The Flower of Meditation is Resilience

Dec 24, 2018 | Mindfulness Meditation | 0 comments

Purple flowers growing up through cracks in concrete.

It seems timely to republish and repurpose this post as the Silly Season takes its toll. Not only on me, but perhaps on you, too.

Resilience shattered

The terrifying storm of last week took out our power for three days. We have lovely friends who donated freezer space for Christmas dinner items that we’d shopped for early. For instance, prawns! We ended up borrowing a generator from a neighbour who didn’t need it. It seems to me that emergencies in Australia bring out the best in people. Despite these kindnesses, I still felt very inconvenienced.

I didn’t do well going without my comforts. Reading with camping headlights at night, watching the laundry stack up, washing dishes by hand and, sorry to admit, no Netflix. I do know that all these are first world problems. Especially when weighed against the recent devastating Indonesian tsunami, for instance.

But if I had prided myself on being an evolved being, it was clear that I needed to step down from my pedestal. I was grumpy and upset simply by the impact of the loss of electricity. I even felt envy as others on our island had their power restored.

Ageing can erode resilience

Just when I’ve needed it the most, I’ve neglected my meditation practice.

I am an elder but that does not always make me wise. One of my goals in doing regular meditation is to develop the quality of resilience. To be able to get myself out of a heavy mood in a reasonable timeframe. To get up off the floor when I feel like I’ve been run over by a Mack truck. The Japanese have a saying, “Fall down 7 times, get up 8.”

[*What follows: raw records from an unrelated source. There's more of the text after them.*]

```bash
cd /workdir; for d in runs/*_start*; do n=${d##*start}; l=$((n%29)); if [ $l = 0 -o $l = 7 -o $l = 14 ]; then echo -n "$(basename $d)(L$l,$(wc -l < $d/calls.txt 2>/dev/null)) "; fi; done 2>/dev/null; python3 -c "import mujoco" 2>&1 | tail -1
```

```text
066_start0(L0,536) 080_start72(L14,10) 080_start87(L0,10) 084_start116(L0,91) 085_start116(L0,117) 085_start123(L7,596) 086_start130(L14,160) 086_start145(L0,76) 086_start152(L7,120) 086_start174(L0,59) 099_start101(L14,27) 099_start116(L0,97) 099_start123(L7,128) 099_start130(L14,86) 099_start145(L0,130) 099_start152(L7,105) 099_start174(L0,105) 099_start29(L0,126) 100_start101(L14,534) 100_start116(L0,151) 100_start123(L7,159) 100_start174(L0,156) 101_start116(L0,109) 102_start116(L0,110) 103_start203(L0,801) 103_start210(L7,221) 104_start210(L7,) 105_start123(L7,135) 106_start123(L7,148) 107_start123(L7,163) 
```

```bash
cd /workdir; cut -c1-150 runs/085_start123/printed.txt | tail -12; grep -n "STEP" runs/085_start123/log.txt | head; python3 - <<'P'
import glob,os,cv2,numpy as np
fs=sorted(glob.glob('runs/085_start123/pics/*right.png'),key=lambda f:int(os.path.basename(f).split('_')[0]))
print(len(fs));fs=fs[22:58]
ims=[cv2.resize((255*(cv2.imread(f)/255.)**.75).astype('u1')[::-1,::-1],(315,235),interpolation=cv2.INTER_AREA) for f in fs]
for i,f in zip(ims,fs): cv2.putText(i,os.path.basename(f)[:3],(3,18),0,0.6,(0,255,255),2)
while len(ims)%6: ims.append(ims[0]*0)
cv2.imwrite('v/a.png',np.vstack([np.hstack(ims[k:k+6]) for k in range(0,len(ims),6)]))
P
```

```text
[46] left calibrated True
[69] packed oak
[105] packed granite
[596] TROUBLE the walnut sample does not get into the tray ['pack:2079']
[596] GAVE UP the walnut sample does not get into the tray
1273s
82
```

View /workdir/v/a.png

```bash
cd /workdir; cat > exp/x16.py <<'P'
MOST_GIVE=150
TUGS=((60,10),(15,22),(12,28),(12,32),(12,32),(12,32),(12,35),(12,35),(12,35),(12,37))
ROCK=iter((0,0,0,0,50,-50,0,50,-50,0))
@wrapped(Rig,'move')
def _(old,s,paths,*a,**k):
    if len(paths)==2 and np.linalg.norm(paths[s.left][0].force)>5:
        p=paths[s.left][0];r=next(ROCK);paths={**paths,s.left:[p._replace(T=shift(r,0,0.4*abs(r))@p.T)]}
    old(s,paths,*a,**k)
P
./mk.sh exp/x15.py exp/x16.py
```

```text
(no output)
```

The problem with getting older is that ageing can erode your resilience. Things that used to work well don’t anymore. Reading requires close-up glasses. Driving requires distance glasses. Dining out requires a sound-friendly restaurant. Weight creeps up and patience wears down. Fools can no longer be suffered.

The flower of mediation

Meditation offers practice in pausing and breathing. It has let me extrapolate from the peace of my practice to the way I deal with situations in the ‘real world.’ I’ve been able to practice creating a parenthesis around knee-jerk reactions. A buffer between hearing and seeing, and reacting.

The mechanism for how this happens is that meditation ultimately exposes the Self, that part that is aware and capable of watching.

Meditator, Peter Bregman of the Harvard Business Review says:

Unless you find solid footing in your consistent, unshakable Self, you’ll be thrown off balance and lose your way. You’ll change your mind at the first resistance. You’ll become overconfident when praise abounds. And you’ll make poor decisions, just to feel better.

Connecting with your Self is the key to maintaining your equanimity, your peace, your clarity, and your judgment, even in the face of changing circumstances and pressures.

Resilience gives you the space to recover yourself, your best self, your higher self. You get to bounce back.

I was amazed that I bounced back so quickly after our energy company turned our power back on. Yet, I’ve decided I need to recommit to my regular meditation practice. Maybe you’d like to consider such a resolve for yourself, too.